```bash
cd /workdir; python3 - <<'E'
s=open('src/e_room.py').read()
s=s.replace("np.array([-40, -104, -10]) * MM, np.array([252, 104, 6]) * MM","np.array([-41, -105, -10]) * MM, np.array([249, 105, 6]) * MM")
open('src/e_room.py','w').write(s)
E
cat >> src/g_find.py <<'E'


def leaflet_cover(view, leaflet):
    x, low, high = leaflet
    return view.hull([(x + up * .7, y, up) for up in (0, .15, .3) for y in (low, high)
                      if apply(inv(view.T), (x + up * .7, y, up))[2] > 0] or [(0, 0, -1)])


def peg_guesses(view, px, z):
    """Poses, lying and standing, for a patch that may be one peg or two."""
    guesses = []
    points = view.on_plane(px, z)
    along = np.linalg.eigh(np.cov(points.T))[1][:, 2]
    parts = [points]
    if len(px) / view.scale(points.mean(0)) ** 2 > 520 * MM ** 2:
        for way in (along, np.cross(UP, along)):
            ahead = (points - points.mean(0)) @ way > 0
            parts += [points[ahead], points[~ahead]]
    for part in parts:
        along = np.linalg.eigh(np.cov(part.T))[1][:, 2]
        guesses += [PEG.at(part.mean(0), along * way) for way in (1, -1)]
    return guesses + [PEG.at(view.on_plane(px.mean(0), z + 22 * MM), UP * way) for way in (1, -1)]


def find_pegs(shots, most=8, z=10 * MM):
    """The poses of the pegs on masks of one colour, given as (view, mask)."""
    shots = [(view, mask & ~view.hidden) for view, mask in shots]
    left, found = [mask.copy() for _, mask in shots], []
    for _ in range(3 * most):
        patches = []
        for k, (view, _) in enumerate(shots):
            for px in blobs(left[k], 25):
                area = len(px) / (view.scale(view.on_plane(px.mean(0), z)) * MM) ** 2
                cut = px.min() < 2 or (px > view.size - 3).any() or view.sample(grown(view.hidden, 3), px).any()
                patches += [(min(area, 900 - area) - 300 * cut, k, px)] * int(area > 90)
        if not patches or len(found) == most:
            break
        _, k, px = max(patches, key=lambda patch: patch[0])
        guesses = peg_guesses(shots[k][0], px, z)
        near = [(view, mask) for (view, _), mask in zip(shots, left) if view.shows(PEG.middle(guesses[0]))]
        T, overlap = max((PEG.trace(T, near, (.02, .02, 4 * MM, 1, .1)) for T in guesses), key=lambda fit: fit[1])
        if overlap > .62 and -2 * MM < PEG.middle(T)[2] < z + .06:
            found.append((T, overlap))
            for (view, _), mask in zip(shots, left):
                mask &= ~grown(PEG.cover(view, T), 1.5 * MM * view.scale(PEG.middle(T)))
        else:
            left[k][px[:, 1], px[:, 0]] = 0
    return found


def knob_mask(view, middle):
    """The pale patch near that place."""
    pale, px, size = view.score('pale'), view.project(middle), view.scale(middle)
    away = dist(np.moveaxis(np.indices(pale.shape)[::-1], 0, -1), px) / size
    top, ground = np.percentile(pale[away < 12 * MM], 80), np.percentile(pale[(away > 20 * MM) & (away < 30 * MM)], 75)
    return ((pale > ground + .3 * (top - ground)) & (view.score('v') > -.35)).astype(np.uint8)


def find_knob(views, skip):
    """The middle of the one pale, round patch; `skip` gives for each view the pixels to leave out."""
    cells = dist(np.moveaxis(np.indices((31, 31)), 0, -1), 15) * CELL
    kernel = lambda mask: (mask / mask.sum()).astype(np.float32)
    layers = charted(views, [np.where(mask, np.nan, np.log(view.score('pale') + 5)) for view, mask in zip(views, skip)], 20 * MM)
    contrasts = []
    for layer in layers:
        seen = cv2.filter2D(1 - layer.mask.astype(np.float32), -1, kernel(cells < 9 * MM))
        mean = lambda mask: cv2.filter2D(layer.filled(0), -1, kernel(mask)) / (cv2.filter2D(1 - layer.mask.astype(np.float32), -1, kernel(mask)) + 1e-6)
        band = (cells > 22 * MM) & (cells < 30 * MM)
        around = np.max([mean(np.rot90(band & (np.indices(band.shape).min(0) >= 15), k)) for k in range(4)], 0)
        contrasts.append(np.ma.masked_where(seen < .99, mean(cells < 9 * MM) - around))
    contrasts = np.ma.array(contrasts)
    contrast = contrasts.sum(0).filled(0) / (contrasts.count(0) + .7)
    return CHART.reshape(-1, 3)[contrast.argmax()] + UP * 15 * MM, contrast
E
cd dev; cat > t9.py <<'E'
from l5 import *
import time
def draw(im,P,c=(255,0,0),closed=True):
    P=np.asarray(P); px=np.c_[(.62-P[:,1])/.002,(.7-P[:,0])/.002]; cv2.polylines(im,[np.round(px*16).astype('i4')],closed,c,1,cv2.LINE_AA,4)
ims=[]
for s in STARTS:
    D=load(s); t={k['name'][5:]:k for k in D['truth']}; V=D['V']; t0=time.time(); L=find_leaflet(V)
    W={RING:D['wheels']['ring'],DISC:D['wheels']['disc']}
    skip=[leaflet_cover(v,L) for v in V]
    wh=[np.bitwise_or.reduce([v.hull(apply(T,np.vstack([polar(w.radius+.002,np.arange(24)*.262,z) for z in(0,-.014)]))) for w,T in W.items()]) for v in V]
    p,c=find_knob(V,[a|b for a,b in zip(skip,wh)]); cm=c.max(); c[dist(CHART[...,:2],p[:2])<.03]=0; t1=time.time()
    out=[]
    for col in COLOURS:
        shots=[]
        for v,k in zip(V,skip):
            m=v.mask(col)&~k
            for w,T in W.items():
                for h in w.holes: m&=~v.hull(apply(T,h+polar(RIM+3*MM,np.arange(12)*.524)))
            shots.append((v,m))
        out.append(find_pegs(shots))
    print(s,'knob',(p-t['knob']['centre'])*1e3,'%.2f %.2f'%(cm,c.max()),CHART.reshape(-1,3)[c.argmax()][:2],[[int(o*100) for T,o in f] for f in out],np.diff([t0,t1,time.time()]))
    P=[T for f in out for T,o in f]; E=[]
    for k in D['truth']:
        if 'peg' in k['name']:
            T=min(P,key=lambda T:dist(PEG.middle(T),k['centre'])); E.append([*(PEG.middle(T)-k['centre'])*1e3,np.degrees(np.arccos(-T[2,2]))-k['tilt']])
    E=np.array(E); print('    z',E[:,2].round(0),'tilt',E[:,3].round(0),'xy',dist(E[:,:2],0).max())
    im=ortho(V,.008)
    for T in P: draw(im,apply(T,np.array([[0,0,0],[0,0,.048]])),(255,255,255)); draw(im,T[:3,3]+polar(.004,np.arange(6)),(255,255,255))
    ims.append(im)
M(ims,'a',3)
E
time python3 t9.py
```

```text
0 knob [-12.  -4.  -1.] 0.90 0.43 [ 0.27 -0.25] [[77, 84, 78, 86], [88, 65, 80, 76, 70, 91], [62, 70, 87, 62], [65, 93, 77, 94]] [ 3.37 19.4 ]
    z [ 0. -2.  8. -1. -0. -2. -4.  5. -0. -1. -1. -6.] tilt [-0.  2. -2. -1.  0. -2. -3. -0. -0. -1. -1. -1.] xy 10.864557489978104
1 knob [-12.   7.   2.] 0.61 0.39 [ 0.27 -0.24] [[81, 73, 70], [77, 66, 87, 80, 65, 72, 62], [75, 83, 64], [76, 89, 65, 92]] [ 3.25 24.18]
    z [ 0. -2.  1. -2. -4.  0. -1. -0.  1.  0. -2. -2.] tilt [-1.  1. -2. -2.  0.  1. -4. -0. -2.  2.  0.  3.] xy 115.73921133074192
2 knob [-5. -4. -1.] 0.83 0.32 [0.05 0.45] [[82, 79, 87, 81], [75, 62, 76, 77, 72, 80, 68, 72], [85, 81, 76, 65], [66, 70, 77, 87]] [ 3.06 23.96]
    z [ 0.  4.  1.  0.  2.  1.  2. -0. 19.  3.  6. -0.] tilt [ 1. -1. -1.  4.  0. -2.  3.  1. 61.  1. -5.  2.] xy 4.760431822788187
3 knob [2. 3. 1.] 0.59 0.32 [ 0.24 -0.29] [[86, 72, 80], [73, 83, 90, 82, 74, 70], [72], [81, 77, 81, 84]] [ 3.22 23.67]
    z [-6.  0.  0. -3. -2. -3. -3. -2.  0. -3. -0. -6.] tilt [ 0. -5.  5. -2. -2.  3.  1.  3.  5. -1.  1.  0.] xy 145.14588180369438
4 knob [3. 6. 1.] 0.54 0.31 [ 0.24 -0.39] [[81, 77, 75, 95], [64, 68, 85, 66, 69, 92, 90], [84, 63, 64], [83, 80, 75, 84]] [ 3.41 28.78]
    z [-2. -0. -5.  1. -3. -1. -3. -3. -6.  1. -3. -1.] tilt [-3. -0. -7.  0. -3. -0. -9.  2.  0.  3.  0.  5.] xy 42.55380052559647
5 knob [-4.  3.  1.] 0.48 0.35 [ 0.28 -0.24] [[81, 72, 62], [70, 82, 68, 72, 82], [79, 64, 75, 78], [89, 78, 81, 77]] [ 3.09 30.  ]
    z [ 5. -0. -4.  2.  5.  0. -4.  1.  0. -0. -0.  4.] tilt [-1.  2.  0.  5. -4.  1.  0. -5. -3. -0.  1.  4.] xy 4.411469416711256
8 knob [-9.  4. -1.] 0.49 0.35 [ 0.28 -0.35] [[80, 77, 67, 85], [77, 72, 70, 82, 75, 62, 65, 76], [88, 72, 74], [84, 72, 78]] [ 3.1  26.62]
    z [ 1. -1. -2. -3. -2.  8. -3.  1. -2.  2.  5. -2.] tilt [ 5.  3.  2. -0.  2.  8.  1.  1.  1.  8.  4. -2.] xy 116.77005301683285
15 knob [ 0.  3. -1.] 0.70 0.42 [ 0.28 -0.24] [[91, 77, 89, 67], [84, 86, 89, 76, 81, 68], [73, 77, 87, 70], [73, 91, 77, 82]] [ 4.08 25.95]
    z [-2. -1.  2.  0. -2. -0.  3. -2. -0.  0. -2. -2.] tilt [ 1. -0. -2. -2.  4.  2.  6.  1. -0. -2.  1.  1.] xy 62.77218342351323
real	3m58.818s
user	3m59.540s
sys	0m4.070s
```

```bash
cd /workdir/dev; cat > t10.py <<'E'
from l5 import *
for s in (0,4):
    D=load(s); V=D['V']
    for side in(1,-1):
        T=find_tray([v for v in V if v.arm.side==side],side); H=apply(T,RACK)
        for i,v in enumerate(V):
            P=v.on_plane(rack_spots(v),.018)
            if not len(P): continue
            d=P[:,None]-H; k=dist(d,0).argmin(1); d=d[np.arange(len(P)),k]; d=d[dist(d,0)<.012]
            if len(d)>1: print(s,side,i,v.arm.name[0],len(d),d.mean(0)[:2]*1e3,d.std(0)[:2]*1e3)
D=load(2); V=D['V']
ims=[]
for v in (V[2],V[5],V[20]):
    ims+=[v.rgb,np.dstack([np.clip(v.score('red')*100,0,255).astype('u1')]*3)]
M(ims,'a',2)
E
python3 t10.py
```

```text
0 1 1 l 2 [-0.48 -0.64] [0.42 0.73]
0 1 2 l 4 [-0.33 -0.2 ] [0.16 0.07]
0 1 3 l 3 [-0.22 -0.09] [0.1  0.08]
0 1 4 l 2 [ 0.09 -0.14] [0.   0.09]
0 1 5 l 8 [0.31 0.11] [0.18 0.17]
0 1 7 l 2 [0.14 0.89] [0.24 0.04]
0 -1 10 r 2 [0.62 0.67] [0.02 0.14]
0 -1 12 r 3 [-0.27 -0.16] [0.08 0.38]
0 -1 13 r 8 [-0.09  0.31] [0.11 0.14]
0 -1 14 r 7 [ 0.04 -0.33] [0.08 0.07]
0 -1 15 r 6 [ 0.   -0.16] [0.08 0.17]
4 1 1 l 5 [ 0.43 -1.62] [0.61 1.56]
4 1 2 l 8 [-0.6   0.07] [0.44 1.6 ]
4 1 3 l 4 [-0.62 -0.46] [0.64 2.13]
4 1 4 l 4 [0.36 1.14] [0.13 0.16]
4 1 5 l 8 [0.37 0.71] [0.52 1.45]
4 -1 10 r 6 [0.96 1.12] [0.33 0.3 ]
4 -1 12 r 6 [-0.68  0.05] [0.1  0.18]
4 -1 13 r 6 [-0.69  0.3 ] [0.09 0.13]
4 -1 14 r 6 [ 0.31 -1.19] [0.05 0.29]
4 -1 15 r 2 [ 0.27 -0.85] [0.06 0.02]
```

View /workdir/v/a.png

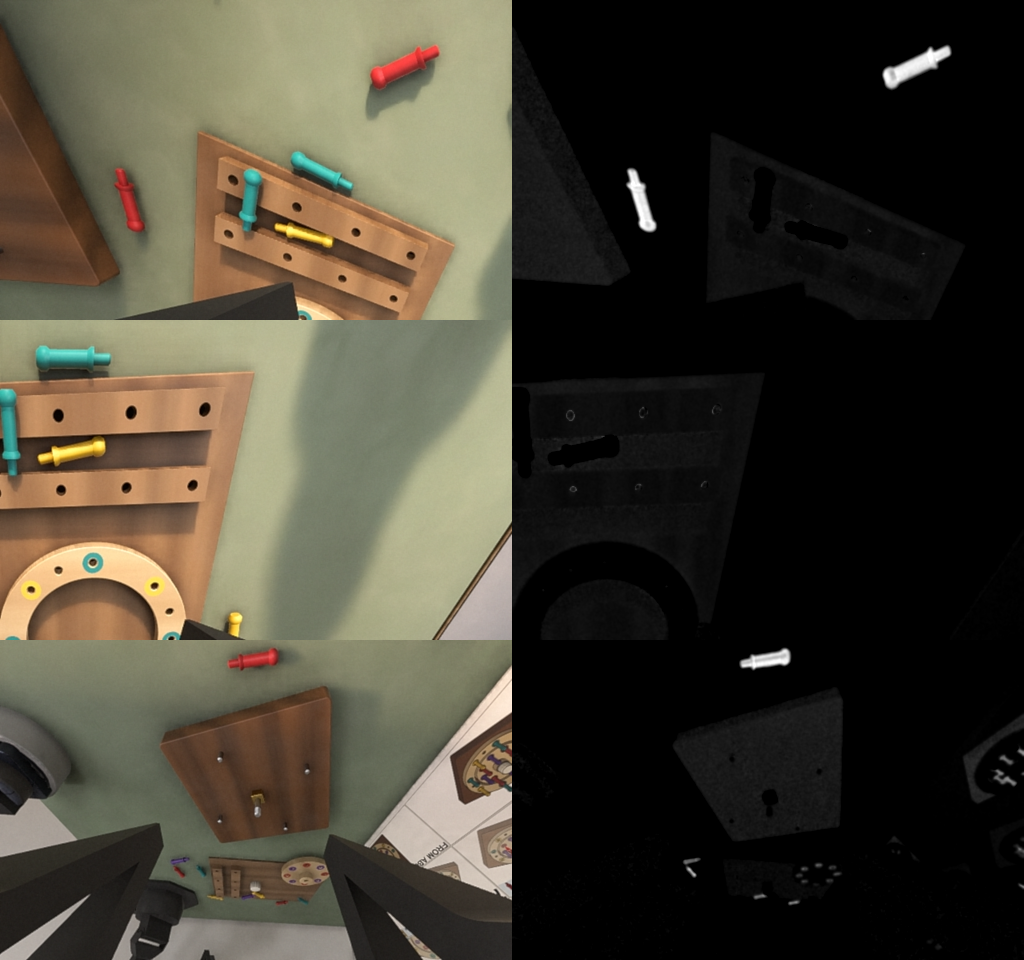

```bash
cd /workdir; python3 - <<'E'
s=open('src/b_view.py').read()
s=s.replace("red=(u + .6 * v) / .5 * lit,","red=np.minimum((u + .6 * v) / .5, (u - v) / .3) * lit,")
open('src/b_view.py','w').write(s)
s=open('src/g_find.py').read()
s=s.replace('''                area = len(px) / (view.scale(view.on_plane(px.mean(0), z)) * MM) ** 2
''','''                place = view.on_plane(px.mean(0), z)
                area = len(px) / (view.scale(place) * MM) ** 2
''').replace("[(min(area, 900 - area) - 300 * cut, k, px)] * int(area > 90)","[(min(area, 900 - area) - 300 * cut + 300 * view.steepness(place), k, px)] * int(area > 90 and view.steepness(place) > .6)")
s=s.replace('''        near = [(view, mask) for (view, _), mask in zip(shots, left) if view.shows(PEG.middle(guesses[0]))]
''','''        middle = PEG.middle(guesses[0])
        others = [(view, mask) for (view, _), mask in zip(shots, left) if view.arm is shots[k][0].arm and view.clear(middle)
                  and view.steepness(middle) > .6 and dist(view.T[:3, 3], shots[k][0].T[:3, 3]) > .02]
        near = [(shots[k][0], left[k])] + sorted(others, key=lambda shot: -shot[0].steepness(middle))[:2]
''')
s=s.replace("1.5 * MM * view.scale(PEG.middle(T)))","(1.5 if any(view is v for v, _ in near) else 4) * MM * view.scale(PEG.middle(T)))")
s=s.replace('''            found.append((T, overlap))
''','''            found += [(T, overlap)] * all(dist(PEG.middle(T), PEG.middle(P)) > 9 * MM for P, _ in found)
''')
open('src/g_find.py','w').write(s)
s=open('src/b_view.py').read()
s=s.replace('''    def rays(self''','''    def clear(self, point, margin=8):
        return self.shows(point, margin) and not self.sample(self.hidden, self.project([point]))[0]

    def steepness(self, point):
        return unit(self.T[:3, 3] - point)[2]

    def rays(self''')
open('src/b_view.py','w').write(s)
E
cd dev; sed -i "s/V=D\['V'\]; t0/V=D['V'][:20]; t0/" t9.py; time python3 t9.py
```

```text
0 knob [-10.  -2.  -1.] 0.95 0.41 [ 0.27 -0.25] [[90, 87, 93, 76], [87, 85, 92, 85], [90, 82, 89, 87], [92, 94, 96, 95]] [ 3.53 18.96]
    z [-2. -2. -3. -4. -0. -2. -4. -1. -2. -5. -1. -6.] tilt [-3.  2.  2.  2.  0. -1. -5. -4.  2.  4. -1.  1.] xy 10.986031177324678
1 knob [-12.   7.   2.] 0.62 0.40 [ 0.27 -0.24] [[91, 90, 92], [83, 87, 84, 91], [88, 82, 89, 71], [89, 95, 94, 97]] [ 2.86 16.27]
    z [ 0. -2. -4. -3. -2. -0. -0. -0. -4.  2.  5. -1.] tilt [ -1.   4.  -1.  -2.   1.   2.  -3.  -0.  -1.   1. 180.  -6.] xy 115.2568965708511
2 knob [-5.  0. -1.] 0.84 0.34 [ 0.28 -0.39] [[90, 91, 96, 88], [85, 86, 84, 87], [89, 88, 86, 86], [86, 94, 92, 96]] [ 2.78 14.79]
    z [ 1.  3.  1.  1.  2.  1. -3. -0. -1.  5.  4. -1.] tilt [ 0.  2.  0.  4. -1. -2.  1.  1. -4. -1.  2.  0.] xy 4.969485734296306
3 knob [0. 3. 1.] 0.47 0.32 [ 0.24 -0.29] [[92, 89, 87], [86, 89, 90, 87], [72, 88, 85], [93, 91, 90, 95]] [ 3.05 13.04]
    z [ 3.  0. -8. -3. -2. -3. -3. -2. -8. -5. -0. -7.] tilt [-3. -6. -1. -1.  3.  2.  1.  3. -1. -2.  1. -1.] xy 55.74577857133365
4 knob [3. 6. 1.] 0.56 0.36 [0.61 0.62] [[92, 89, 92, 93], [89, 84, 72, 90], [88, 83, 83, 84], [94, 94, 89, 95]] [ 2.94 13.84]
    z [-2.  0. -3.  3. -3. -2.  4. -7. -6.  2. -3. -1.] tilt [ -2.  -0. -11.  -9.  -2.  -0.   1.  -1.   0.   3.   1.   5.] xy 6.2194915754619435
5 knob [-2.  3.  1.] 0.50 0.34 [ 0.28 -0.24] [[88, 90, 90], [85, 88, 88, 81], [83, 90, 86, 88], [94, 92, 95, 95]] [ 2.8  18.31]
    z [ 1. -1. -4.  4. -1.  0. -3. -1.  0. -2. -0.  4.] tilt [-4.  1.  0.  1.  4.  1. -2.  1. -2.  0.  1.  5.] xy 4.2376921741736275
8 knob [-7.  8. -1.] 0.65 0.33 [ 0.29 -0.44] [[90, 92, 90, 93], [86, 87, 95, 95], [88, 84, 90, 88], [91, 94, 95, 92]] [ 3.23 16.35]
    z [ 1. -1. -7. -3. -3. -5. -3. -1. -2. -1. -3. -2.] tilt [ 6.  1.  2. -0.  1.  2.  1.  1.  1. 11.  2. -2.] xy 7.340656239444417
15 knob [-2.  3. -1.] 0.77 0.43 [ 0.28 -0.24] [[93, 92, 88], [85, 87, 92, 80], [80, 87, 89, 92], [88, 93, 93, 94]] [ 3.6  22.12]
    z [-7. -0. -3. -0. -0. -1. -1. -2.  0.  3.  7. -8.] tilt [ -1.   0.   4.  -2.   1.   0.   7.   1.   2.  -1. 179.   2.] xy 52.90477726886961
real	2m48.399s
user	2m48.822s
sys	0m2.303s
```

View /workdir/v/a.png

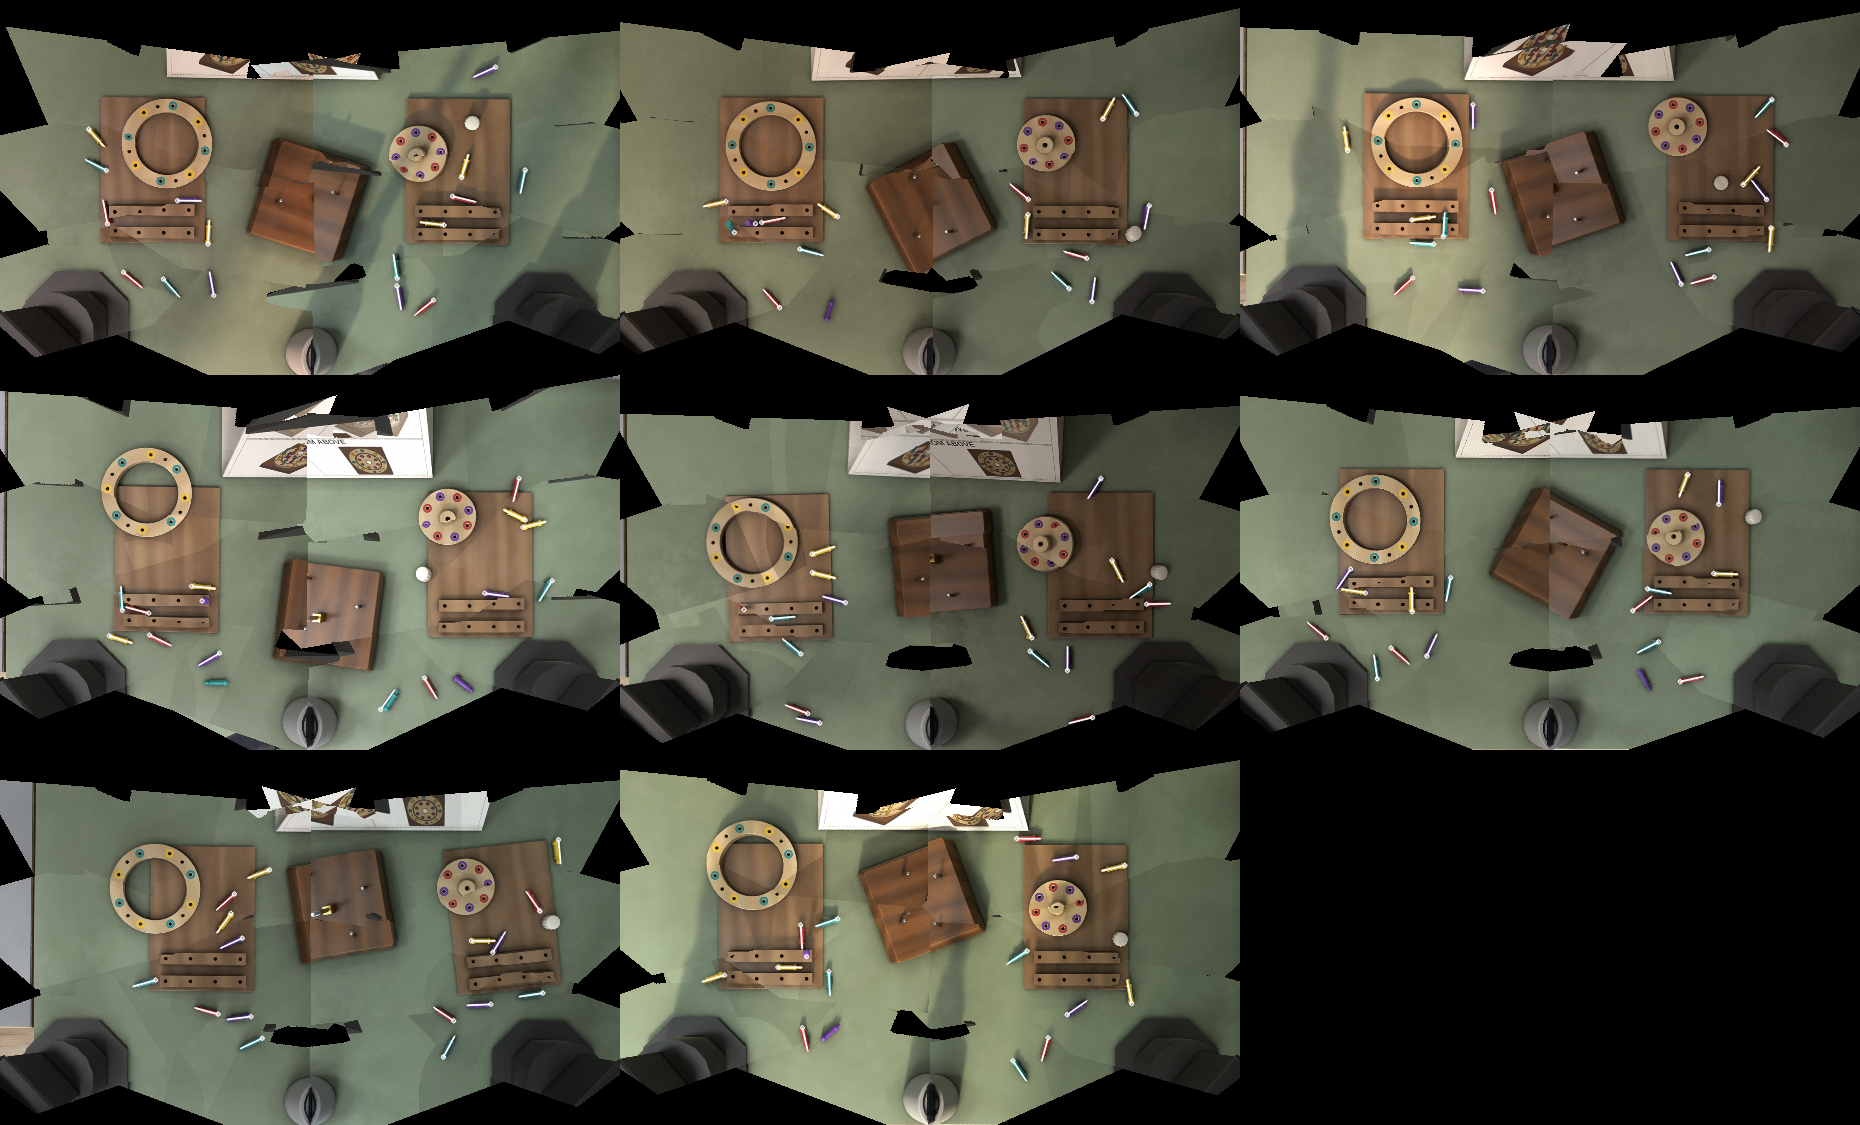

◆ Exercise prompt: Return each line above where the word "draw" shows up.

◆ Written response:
def draw(im,P,c=(255,0,0),closed=True):
    for T in P: draw(im,apply(T,np.array([[0,0,0],[0,0,.048]])),(255,255,255)); draw(im,T[:3,3]+polar(.004,np.arange(6)),(255,255,255))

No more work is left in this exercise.